Kemampuan finansial orang-orang Yahudi memang luar
biasa. Daftar orang-orang terkaya di dunia, hingga permulaan abad millenium
ini, mayoritas diduduki keturunan Yahudi.
Jadi, setiap menit, setiap detik, setiap jam, Kaum Yahudi
selalu bergerak, bergerilya, dan menguatkan barisannya untuk menancapkan
pengaruhnya ke seluruh jagat raya. Gerakan ini tidak hanya dilancarkan pada
hal-hal yang bersifat fisik, tapi juga dalam dunia non materiil seperti
pendidikan dan pemikiran.
Tak heran bila pemerintahan AS di bawah kendali Bush,
selalu menjadi pendukung setia Israel. Selain karena para pengusaha Yahudi adalah
menyumbang dana terbesar dalam kampanye Bush, juga karena stabilitas ekonomi
dan politik AS sangat ditentukan oleh orang-orang zionis itu. Kita tunggu saja,
apakah pemerintahan Barrack Obama akan mengikuti kebijakan Bush dalam masalah
Palestina-Israel?
***
”Oo, jadi
begitu masalahnya…,” Kang Sadimin tampak manggut-manggut. ”Kalau begitu saya
mendukung rakyat Palestina, karena kemerdekaan adalah hak segala Bangsa,”
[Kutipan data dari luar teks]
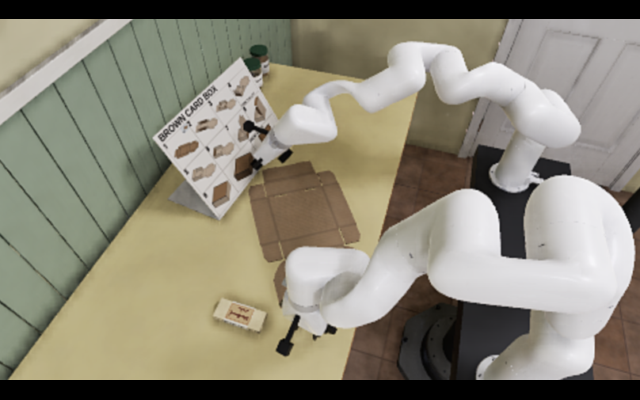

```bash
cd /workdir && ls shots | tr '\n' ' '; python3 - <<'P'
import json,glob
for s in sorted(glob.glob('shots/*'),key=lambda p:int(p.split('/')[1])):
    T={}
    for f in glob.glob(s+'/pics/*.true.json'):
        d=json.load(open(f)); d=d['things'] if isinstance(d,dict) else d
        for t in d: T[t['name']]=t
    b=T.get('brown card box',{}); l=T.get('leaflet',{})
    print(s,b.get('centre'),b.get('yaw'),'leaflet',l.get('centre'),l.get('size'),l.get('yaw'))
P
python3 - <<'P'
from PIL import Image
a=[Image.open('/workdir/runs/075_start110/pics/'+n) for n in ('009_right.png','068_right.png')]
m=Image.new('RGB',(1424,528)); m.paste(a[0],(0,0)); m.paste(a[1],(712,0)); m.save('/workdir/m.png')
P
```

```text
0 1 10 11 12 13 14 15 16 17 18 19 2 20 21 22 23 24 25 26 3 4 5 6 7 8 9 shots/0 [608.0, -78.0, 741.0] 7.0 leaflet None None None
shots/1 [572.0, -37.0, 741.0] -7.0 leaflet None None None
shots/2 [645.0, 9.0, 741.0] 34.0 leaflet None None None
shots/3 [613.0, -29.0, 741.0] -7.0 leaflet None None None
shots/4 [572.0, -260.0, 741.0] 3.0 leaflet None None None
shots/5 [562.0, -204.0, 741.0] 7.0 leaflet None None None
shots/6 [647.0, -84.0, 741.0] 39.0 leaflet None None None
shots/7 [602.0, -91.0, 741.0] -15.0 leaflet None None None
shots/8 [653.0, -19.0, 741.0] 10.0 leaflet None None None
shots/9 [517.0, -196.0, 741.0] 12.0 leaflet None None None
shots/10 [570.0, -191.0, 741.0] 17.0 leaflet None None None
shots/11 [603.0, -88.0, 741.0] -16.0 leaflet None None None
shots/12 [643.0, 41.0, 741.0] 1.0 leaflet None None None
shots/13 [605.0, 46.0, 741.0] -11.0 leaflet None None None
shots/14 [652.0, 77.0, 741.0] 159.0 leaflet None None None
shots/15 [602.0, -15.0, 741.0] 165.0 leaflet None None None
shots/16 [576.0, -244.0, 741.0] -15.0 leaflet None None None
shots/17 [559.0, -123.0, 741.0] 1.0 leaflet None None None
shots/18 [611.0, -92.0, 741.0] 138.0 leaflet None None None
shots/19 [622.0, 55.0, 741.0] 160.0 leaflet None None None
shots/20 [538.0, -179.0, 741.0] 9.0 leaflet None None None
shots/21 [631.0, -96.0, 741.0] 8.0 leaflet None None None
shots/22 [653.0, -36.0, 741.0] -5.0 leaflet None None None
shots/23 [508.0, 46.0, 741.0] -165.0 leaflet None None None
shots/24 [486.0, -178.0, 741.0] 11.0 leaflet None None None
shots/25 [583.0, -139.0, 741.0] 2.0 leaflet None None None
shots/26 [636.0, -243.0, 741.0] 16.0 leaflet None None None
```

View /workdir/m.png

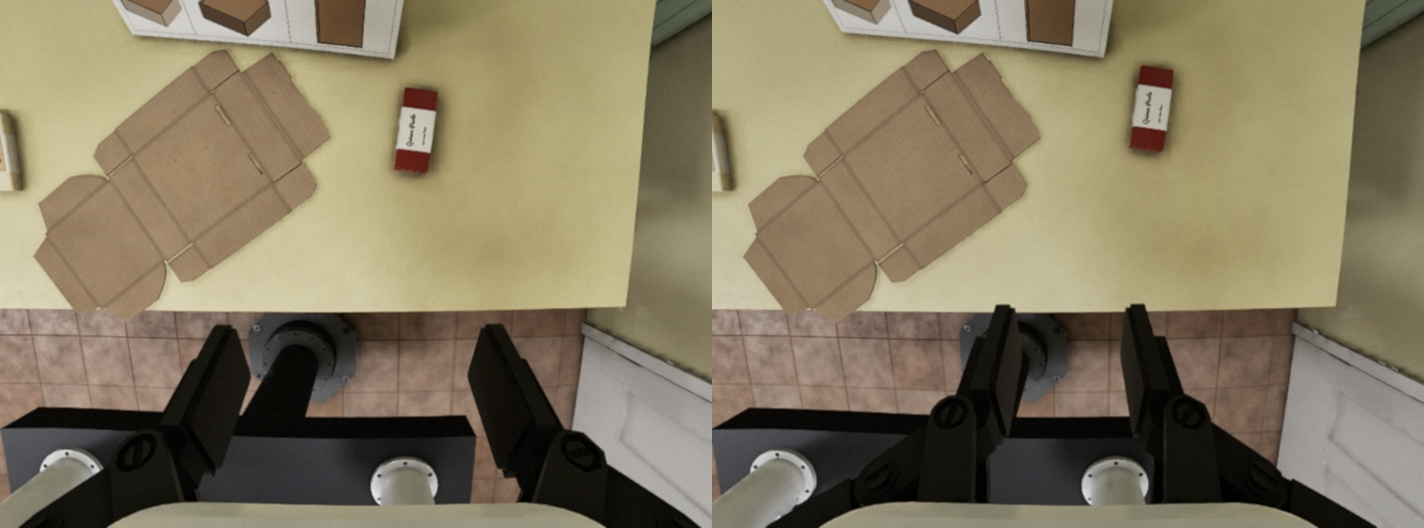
tambahnya menirukan salah satu butir PPKN yang pernah dipelajarinya semasa SD.
”Pantas saja Presiden Iran, Mahmoud Ahmadinejad, pernah mengusulkan agar Israel
dihapus saja dari peta dunia,” timpal Paijo yang sejak tadi asyik menikmati
rokok lintingannya. ”Itu karena Israel bukan pemilik sah tanah Palestina.
Israel tidak berhak mendirikan negara di atas negara,” pungkas Kang Sadimin
sambil menghirup kopi Kapal Api kesukaannya.
”Betul,
kang!” timpal Paijo mantap. ”Perjuangan
rakyat Palestina adalah perjuangan kemerdekaan untuk hidup setara dan
bermartabat sebagai manusia dan sebagai bangsa. Mereka mengangkat senjata bukan
sebagai teroris, sebagaimana tuduhan Israel dan Barat, akan tetapi sebagai
bangsa yang terjajah. Sama seperti kita saat mengusir penjajah Belanda dulu,”
pungkas Paijo seraya terus menyeruput cangkir kopi yang sudah mengering itu. (Sipe).